Posted by: serial catowner | Aug 23, 2004 4:01:25 PM

Don't want to seem too much the bitter old fogey. I am a bitter old fart, just don't want to seem one.

London Calling and Sandinista are on my hard drives, in regular rotation. Along with Costello and Television. And Patti Smith.

Sex Pistols, Pretenders, Blondie, even Talking Heads haven't worn as well.

Posted by: bob mcmanus | Aug 23, 2004 4:02:53 PM

Television.

and the Talking Heads, life during wartime, right after magnificent seven.

Posted by: bryan | Aug 23, 2004 4:06:46 PM

"It's hard to imagine folks our age sitting around in 1969 waxing enthusiastic about the enduring relevance of music from the early 1940s."

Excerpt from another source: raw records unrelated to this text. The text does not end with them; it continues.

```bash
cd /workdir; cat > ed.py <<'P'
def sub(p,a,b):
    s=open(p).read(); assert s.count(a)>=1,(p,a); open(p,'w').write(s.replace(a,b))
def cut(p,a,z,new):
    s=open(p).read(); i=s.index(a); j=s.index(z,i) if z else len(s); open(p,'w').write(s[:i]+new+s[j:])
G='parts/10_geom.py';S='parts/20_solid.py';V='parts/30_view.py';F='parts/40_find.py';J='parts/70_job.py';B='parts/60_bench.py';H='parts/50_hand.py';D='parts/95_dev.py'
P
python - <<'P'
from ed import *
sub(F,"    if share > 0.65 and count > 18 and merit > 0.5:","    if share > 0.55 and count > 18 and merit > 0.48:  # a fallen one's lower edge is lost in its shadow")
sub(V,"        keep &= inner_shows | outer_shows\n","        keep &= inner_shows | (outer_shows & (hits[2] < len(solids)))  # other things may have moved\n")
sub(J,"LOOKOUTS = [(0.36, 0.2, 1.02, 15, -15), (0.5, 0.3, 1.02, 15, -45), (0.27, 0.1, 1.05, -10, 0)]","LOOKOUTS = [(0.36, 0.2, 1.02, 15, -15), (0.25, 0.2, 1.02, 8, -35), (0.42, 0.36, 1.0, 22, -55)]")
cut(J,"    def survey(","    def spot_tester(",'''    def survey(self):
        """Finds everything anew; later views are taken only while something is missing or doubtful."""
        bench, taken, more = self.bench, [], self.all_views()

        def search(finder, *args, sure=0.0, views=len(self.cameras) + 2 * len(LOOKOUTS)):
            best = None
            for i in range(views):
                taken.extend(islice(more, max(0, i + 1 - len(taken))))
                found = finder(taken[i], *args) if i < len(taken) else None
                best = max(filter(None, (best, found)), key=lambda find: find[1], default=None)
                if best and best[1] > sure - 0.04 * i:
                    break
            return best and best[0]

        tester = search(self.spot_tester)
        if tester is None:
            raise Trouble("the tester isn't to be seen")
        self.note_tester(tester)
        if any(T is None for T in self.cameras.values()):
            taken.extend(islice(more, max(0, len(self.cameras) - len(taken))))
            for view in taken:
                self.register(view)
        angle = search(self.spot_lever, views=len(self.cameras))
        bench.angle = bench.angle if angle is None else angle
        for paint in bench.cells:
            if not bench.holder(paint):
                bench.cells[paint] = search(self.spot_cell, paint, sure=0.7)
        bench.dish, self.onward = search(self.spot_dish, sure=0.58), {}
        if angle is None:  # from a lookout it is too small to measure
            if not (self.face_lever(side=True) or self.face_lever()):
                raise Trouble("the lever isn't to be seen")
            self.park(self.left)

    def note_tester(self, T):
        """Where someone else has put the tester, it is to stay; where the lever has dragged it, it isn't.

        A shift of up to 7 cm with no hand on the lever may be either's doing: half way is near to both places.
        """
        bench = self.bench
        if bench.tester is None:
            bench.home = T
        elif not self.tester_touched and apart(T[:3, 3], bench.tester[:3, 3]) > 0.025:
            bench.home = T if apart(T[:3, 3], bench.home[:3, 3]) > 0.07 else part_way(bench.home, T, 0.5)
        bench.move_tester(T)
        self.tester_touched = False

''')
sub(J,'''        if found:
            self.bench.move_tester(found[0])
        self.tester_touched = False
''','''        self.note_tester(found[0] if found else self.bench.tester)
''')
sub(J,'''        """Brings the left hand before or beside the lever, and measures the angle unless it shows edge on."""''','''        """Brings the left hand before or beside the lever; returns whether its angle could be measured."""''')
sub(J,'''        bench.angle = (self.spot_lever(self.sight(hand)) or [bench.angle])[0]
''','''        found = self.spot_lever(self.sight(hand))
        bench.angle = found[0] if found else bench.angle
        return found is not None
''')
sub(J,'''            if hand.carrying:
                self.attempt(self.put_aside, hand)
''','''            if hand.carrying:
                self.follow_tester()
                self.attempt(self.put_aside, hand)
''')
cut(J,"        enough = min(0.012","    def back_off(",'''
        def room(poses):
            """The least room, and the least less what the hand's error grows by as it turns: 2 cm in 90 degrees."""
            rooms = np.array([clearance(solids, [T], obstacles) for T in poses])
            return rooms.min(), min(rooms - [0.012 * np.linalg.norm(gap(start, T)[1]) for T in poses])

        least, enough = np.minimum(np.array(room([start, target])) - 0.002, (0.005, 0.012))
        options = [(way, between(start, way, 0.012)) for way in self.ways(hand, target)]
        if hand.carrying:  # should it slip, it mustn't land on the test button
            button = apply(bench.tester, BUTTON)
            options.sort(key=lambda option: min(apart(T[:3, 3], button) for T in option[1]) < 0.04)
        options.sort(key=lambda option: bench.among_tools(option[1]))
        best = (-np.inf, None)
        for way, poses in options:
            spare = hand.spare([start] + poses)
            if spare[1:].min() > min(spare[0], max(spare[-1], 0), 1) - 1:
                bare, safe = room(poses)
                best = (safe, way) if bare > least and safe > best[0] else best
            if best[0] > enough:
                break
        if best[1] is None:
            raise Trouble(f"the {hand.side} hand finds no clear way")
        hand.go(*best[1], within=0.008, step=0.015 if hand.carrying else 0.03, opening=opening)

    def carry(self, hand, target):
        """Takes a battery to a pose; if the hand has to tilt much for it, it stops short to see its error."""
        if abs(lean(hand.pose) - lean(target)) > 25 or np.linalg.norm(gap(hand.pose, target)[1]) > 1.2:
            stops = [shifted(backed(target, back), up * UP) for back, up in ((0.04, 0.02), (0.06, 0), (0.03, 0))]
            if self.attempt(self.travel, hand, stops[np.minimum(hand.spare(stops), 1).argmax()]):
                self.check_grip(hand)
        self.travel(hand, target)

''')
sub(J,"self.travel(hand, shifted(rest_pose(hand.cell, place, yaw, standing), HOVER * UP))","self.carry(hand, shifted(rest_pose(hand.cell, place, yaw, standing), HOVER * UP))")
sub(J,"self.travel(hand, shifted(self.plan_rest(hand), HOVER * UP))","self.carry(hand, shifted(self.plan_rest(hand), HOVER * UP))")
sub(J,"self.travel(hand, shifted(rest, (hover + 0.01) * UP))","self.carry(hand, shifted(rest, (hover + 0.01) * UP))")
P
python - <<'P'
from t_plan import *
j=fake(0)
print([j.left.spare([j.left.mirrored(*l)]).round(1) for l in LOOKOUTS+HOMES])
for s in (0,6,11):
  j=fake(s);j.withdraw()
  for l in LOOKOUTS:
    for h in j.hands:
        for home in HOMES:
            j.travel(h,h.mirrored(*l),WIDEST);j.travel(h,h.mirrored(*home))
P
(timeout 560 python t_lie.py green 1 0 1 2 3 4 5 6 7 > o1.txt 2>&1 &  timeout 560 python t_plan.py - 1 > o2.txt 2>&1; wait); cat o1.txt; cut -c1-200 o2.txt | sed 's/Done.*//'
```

Jaron Lanier argued that popular music has shown much less development since the sixties, so that the Beatles and Stones sound more like contemporary popular music than either of them did to Glenn Miller. I don't think he's entirely right because electronica and hip-hop both sound considerably different than sixties/early seventies music, though both have their roots there (Tangerine Dream and The Last Poets, for example). As far as rock proper and mainstream pop go, I think he's right. Punk was the last major innovation in rock, and still sounds relatively current for that reason. Also, it seems to me that there were people in the late eighties were big on Iggy Pop and MC5, the Doors, etc. Led Zeppelin and Pink Floyd still seem to have young as well as older audiences. I think this is normal, actually. Gershwin songs were still being copiously covered in the fifties after he had been dead twenty years. And not just by the same old folks. Sinatra started in the forties as a teeny-bopper star singing Berlin, Porter, and Gershwin tunes, some of which dated prior to 1920. There was a big break between the rock and pre-rock generations, but that was mostly a marketing ploy to create a youth culture with attendent market. One of the things the Beatles actually did, though not much realized, is bridge this gap, in fact if not in image, by combining the rhythmic strength of rock with the melodic strength of tin pan alley. Punk of course was similarly a marketing ploy that got taken seriously.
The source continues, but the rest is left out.